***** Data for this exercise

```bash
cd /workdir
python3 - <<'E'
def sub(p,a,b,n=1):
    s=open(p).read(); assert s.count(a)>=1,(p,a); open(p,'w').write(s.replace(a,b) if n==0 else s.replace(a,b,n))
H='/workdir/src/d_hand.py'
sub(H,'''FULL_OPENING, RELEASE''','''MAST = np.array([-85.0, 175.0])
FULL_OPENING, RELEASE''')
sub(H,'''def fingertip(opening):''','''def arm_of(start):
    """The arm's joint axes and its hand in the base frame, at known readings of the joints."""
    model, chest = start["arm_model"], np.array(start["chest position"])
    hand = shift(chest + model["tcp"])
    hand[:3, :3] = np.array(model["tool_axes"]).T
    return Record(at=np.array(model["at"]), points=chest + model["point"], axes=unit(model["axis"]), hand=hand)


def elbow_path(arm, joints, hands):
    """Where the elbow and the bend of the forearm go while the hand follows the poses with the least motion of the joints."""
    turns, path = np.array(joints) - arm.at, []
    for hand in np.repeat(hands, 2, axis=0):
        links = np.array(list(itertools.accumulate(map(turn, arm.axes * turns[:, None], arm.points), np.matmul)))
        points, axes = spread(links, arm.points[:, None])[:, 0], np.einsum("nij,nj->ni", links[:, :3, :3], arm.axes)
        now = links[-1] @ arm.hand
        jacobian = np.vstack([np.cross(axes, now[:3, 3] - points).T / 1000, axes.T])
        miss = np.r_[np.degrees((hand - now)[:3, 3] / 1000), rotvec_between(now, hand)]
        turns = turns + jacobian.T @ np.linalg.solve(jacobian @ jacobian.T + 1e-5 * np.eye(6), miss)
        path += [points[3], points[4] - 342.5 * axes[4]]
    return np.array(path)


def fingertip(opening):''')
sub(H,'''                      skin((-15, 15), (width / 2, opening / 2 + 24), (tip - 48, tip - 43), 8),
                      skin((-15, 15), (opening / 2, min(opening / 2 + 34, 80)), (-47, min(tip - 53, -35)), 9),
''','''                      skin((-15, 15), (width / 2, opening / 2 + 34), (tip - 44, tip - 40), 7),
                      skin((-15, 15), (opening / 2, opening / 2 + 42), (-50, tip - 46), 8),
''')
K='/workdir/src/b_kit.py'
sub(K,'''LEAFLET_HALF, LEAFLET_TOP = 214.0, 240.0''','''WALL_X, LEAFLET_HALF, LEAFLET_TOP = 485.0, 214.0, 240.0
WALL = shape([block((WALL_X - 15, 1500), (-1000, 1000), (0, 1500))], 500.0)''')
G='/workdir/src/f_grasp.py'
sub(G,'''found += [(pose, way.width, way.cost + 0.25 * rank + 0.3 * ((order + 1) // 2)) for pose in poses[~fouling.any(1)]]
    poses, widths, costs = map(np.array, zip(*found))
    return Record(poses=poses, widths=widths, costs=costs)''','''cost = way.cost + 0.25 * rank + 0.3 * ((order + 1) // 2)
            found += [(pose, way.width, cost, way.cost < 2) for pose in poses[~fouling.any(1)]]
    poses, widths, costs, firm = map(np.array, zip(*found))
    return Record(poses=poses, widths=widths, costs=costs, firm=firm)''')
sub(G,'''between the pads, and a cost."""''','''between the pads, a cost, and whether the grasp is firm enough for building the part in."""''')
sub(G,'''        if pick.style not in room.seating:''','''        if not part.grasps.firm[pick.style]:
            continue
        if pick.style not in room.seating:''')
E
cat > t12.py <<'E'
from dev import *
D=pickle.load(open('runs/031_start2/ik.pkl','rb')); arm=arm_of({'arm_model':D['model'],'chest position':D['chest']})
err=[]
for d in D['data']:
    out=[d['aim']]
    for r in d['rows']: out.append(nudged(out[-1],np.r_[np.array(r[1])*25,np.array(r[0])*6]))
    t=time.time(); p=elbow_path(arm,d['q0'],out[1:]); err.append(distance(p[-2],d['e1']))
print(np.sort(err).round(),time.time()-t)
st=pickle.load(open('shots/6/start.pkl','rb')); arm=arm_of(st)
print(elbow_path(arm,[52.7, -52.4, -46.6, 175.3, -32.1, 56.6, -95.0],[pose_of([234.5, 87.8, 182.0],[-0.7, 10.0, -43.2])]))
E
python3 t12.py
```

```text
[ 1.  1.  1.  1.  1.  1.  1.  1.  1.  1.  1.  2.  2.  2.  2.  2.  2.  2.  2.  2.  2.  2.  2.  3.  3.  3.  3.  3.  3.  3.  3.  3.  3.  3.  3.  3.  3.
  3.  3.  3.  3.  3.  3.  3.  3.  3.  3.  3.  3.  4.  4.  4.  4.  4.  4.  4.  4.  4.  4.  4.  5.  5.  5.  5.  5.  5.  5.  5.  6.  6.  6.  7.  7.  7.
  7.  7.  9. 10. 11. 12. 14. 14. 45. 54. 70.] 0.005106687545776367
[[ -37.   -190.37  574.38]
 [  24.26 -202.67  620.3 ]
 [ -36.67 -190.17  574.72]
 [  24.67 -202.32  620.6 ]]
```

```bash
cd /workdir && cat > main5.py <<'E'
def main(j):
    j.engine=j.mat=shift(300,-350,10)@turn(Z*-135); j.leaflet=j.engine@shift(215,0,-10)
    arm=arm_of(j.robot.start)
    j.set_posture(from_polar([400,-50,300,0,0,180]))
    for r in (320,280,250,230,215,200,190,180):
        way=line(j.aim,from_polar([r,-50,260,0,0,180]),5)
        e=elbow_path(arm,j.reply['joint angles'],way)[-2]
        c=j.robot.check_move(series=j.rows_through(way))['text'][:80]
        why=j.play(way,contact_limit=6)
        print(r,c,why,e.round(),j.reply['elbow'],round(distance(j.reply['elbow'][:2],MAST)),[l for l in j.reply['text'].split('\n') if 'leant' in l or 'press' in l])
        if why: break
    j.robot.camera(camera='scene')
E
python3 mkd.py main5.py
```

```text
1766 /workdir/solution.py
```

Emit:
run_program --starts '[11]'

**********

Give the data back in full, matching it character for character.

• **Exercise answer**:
```bash
cd /workdir
python3 - <<'E'
def sub(p,a,b,n=1):
    s=open(p).read(); assert s.count(a)>=1,(p,a); open(p,'w').write(s.replace(a,b) if n==0 else s.replace(a,b,n))
H='/workdir/src/d_hand.py'
sub(H,'''FULL_OPENING, RELEASE''','''MAST = np.array([-85.0, 175.0])
FULL_OPENING, RELEASE''')
sub(H,'''def fingertip(opening):''','''def arm_of(start):
    """The arm's joint axes and its hand in the base frame, at known readings of the joints."""
    model, chest = start["arm_model"], np.array(start["chest position"])
    hand = shift(chest + model["tcp"])
    hand[:3, :3] = np.array(model["tool_axes"]).T
    return Record(at=np.array(model["at"]), points=chest + model["point"], axes=unit(model["axis"]), hand=hand)


def elbow_path(arm, joints, hands):
    """Where the elbow and the bend of the forearm go while the hand follows the poses with the least motion of the joints."""
    turns, path = np.array(joints) - arm.at, []
    for hand in np.repeat(hands, 2, axis=0):
        links = np.array(list(itertools.accumulate(map(turn, arm.axes * turns[:, None], arm.points), np.matmul)))
        points, axes = spread(links, arm.points[:, None])[:, 0], np.einsum("nij,nj->ni", links[:, :3, :3], arm.axes)
        now = links[-1] @ arm.hand
        jacobian = np.vstack([np.cross(axes, now[:3, 3] - points).T / 1000, axes.T])
        miss = np.r_[np.degrees((hand - now)[:3, 3] / 1000), rotvec_between(now, hand)]
        turns = turns + jacobian.T @ np.linalg.solve(jacobian @ jacobian.T + 1e-5 * np.eye(6), miss)
        path += [points[3], points[4] - 342.5 * axes[4]]
    return np.array(path)


def fingertip(opening):''')
sub(H,'''                      skin((-15, 15), (width / 2, opening / 2 + 24), (tip - 48, tip - 43), 8),
                      skin((-15, 15), (opening / 2, min(opening / 2 + 34, 80)), (-47, min(tip - 53, -35)), 9),
''','''                      skin((-15, 15), (width / 2, opening / 2 + 34), (tip - 44, tip - 40), 7),
                      skin((-15, 15), (opening / 2, opening / 2 + 42), (-50, tip - 46), 8),
''')
K='/workdir/src/b_kit.py'
sub(K,'''LEAFLET_HALF, LEAFLET_TOP = 214.0, 240.0''','''WALL_X, LEAFLET_HALF, LEAFLET_TOP = 485.0, 214.0, 240.0
WALL = shape([block((WALL_X - 15, 1500), (-1000, 1000), (0, 1500))], 500.0)''')
G='/workdir/src/f_grasp.py'
sub(G,'''found += [(pose, way.width, way.cost + 0.25 * rank + 0.3 * ((order + 1) // 2)) for pose in poses[~fouling.any(1)]]
    poses, widths, costs = map(np.array, zip(*found))
    return Record(poses=poses, widths=widths, costs=costs)''','''cost = way.cost + 0.25 * rank + 0.3 * ((order + 1) // 2)
            found += [(pose, way.width, cost, way.cost < 2) for pose in poses[~fouling.any(1)]]
    poses, widths, costs, firm = map(np.array, zip(*found))
    return Record(poses=poses, widths=widths, costs=costs, firm=firm)''')
sub(G,'''between the pads, and a cost."""''','''between the pads, a cost, and whether the grasp is firm enough for building the part in."""''')
sub(G,'''        if pick.style not in room.seating:''','''        if not part.grasps.firm[pick.style]:
            continue
        if pick.style not in room.seating:''')
E
cat > t12.py <<'E'
from dev import *
D=pickle.load(open('runs/031_start2/ik.pkl','rb')); arm=arm_of({'arm_model':D['model'],'chest position':D['chest']})
err=[]
for d in D['data']:
    out=[d['aim']]
    for r in d['rows']: out.append(nudged(out[-1],np.r_[np.array(r[1])*25,np.array(r[0])*6]))
    t=time.time(); p=elbow_path(arm,d['q0'],out[1:]); err.append(distance(p[-2],d['e1']))
print(np.sort(err).round(),time.time()-t)
st=pickle.load(open('shots/6/start.pkl','rb')); arm=arm_of(st)
print(elbow_path(arm,[52.7, -52.4, -46.6, 175.3, -32.1, 56.6, -95.0],[pose_of([234.5, 87.8, 182.0],[-0.7, 10.0, -43.2])]))
E
python3 t12.py
```

```text
[ 1.  1.  1.  1.  1.  1.  1.  1.  1.  1.  1.  2.  2.  2.  2.  2.  2.  2.  2.  2.  2.  2.  2.  3.  3.  3.  3.  3.  3.  3.  3.  3.  3.  3.  3.  3.  3.
  3.  3.  3.  3.  3.  3.  3.  3.  3.  3.  3.  3.  4.  4.  4.  4.  4.  4.  4.  4.  4.  4.  4.  5.  5.  5.  5.  5.  5.  5.  5.  6.  6.  6.  7.  7.  7.
  7.  7.  9. 10. 11. 12. 14. 14. 45. 54. 70.] 0.005106687545776367
[[ -37.   -190.37  574.38]
 [  24.26 -202.67  620.3 ]
 [ -36.67 -190.17  574.72]
 [  24.67 -202.32  620.6 ]]
```

```bash
cd /workdir && cat > main5.py <<'E'
def main(j):
    j.engine=j.mat=shift(300,-350,10)@turn(Z*-135); j.leaflet=j.engine@shift(215,0,-10)
    arm=arm_of(j.robot.start)
    j.set_posture(from_polar([400,-50,300,0,0,180]))
    for r in (320,280,250,230,215,200,190,180):
        way=line(j.aim,from_polar([r,-50,260,0,0,180]),5)
        e=elbow_path(arm,j.reply['joint angles'],way)[-2]
        c=j.robot.check_move(series=j.rows_through(way))['text'][:80]
        why=j.play(way,contact_limit=6)
        print(r,c,why,e.round(),j.reply['elbow'],round(distance(j.reply['elbow'][:2],MAST)),[l for l in j.reply['text'].split('\n') if 'leant' in l or 'press' in l])
        if why: break
    j.robot.camera(camera='scene')
E
python3 mkd.py main5.py
```

```text
1766 /workdir/solution.py
```

Emit:
run_program --starts '[11]'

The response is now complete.